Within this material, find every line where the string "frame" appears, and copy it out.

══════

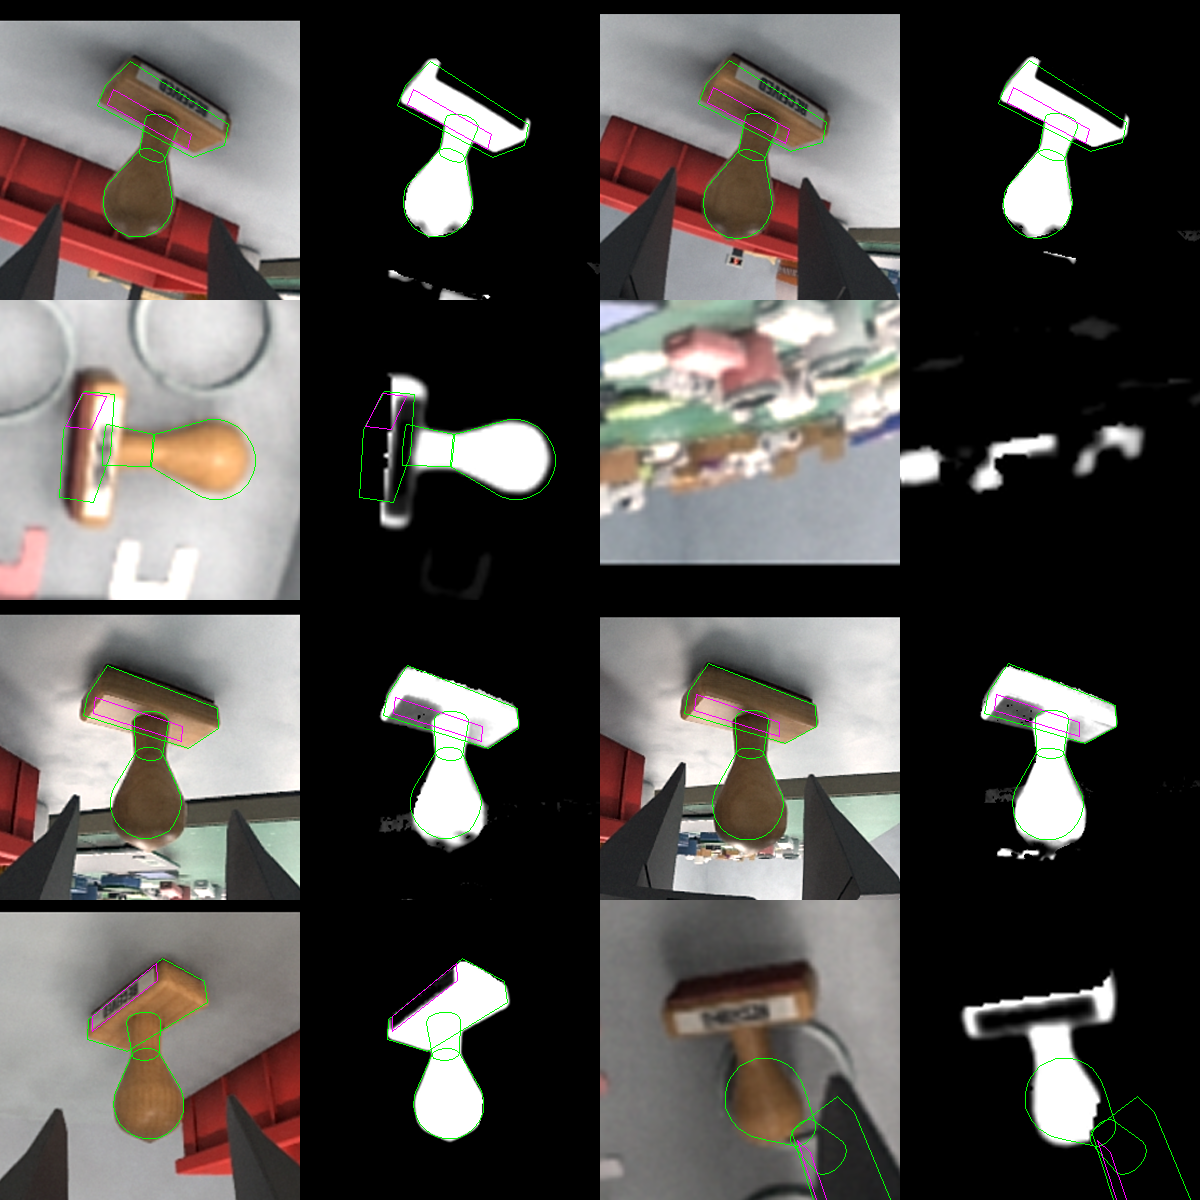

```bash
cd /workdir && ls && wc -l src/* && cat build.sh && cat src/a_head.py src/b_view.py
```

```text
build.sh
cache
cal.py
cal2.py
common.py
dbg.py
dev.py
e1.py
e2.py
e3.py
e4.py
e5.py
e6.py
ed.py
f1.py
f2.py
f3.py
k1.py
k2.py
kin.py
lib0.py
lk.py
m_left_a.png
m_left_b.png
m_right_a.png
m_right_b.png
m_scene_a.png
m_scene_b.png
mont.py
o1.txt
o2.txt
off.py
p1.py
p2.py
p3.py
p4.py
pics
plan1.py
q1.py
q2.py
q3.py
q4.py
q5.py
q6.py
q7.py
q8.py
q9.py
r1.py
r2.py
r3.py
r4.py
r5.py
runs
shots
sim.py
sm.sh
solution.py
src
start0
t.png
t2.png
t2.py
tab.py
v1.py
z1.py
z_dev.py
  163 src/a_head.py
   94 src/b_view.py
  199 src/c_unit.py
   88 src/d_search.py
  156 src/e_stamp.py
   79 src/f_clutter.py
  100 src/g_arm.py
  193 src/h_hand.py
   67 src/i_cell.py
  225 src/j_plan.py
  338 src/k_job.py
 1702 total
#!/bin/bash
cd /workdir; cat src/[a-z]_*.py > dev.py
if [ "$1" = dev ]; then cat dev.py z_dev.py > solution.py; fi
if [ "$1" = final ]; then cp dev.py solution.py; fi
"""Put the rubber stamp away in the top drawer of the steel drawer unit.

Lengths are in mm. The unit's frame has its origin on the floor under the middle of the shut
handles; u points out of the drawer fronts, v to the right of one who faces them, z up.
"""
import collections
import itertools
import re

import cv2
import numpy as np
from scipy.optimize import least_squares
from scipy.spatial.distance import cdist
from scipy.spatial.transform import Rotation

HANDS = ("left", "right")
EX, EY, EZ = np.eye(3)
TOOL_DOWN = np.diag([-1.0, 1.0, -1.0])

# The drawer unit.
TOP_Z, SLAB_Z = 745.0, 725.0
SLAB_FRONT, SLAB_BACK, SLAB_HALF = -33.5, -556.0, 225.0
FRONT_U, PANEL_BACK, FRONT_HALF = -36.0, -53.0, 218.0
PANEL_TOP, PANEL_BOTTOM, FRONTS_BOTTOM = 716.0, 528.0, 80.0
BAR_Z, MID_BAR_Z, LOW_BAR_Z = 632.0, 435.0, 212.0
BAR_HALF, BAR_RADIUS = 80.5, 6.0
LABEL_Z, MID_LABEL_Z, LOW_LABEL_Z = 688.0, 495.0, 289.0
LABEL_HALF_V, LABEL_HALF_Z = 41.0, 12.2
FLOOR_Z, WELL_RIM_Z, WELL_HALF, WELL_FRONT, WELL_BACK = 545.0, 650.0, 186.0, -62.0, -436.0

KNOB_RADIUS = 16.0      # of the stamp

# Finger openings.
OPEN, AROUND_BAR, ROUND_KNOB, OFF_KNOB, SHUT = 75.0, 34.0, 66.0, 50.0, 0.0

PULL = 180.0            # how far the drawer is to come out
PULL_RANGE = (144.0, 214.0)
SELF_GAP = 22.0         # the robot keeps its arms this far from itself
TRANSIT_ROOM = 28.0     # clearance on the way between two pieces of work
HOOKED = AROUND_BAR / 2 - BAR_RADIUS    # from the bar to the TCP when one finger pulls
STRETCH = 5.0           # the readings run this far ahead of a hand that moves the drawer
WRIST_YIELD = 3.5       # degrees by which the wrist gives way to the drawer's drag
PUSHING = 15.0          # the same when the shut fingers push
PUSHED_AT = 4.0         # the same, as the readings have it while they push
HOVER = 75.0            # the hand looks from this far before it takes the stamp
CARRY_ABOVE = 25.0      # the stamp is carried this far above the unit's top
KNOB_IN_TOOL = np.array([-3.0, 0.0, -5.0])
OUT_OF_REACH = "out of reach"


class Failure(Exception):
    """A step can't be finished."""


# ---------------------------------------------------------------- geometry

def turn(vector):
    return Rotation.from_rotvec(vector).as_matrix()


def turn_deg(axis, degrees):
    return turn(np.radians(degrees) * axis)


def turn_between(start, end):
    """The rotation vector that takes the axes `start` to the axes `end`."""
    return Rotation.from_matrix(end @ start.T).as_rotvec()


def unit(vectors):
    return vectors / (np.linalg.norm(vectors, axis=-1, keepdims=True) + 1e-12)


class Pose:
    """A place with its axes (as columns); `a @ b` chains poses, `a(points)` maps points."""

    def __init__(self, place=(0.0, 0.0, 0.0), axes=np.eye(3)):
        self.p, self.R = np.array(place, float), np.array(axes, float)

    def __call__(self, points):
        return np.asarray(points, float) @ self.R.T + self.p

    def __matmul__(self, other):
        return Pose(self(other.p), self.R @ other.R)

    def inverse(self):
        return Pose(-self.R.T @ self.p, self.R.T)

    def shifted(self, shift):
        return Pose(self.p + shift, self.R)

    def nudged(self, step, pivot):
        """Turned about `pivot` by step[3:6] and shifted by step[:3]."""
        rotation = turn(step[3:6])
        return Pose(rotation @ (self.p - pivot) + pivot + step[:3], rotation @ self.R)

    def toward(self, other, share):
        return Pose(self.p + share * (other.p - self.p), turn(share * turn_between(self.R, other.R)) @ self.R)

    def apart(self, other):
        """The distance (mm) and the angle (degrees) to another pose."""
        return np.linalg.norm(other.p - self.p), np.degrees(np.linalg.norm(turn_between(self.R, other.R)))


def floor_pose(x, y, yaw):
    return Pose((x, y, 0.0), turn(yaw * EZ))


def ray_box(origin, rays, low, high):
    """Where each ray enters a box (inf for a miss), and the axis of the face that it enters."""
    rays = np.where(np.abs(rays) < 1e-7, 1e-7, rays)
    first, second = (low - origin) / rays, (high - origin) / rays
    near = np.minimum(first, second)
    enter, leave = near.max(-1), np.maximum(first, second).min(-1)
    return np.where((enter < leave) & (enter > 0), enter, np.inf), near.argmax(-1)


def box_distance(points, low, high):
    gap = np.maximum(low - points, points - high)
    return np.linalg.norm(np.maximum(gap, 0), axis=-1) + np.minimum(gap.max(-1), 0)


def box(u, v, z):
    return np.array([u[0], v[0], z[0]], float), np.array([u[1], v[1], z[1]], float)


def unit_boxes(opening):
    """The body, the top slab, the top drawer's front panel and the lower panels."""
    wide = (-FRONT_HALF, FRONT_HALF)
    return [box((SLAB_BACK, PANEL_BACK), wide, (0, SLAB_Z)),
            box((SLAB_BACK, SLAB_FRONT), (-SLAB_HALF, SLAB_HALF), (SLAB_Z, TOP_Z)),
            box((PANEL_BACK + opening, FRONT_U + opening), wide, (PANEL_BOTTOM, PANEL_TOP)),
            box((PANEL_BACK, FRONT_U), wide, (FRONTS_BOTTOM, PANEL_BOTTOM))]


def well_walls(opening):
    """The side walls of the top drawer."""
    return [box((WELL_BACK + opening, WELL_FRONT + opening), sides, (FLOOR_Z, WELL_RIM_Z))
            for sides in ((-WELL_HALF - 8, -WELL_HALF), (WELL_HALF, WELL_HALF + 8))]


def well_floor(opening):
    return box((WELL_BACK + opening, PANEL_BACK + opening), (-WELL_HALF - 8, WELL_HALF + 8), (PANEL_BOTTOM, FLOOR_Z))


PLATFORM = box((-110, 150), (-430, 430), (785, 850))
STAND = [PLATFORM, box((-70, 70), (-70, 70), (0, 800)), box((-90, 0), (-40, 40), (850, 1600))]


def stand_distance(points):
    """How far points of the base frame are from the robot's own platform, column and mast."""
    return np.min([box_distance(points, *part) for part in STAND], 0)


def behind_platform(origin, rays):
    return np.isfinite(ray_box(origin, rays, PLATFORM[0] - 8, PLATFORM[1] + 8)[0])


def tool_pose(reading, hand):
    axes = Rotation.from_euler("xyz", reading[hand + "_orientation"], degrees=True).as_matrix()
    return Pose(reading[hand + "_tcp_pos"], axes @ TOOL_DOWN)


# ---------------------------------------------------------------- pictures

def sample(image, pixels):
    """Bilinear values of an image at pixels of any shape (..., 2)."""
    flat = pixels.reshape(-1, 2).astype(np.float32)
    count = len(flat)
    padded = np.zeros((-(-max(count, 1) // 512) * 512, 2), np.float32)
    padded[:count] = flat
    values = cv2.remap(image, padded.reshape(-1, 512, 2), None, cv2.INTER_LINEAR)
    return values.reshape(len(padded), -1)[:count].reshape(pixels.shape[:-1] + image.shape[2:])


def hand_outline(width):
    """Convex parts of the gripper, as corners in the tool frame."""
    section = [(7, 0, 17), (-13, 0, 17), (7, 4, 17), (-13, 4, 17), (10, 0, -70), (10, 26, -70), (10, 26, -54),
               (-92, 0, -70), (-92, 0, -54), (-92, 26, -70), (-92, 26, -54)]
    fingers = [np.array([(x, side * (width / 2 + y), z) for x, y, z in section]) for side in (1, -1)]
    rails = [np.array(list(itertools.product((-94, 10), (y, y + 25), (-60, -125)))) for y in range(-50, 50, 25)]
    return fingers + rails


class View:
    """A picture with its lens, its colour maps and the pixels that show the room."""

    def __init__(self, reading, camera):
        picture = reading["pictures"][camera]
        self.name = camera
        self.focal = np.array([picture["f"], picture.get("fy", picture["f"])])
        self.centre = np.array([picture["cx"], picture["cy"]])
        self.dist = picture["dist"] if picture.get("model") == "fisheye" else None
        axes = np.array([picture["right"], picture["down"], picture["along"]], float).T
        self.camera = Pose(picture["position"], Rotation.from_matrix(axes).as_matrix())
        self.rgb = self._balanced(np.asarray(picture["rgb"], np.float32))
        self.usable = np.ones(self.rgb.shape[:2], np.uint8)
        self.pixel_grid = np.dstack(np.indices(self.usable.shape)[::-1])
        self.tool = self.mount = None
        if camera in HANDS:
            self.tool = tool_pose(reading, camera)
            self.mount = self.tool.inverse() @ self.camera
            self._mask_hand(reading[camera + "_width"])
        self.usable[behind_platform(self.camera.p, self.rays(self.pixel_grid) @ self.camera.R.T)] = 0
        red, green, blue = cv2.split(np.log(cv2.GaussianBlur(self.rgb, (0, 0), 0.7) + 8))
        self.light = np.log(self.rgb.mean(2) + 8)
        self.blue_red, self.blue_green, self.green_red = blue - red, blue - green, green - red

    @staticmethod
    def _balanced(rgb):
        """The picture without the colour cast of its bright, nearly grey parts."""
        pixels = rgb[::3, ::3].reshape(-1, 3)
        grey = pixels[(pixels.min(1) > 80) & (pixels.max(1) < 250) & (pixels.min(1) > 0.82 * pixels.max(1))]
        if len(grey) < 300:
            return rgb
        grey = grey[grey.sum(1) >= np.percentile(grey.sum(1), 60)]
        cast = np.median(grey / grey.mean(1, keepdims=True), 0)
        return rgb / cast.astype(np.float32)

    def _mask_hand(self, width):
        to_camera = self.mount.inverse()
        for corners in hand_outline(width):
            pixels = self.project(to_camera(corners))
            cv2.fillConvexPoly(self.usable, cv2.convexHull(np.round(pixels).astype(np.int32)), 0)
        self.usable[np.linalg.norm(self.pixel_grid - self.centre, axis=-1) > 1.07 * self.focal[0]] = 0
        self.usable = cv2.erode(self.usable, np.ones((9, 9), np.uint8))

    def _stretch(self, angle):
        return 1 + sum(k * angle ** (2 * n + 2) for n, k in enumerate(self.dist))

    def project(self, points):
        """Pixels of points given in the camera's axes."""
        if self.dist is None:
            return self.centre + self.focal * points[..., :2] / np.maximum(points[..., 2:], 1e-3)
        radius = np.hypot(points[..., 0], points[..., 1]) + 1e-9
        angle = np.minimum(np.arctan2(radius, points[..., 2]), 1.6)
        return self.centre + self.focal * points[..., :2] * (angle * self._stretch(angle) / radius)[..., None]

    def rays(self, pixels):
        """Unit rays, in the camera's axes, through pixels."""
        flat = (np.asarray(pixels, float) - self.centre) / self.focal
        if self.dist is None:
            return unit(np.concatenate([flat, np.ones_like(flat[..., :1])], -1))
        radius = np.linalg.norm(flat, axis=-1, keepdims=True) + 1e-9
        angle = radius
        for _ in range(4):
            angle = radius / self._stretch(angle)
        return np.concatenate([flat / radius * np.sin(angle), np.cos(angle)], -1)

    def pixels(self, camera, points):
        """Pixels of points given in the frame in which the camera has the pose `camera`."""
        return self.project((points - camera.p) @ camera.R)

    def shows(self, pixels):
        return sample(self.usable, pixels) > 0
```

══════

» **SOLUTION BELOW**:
Lengths are in mm. The unit's frame has its origin on the floor under the middle of the shut
    """How far points of the base frame are from the robot's own platform, column and mast."""
    """Convex parts of the gripper, as corners in the tool frame."""
        """Pixels of points given in the frame in which the camera has the pose `camera`."""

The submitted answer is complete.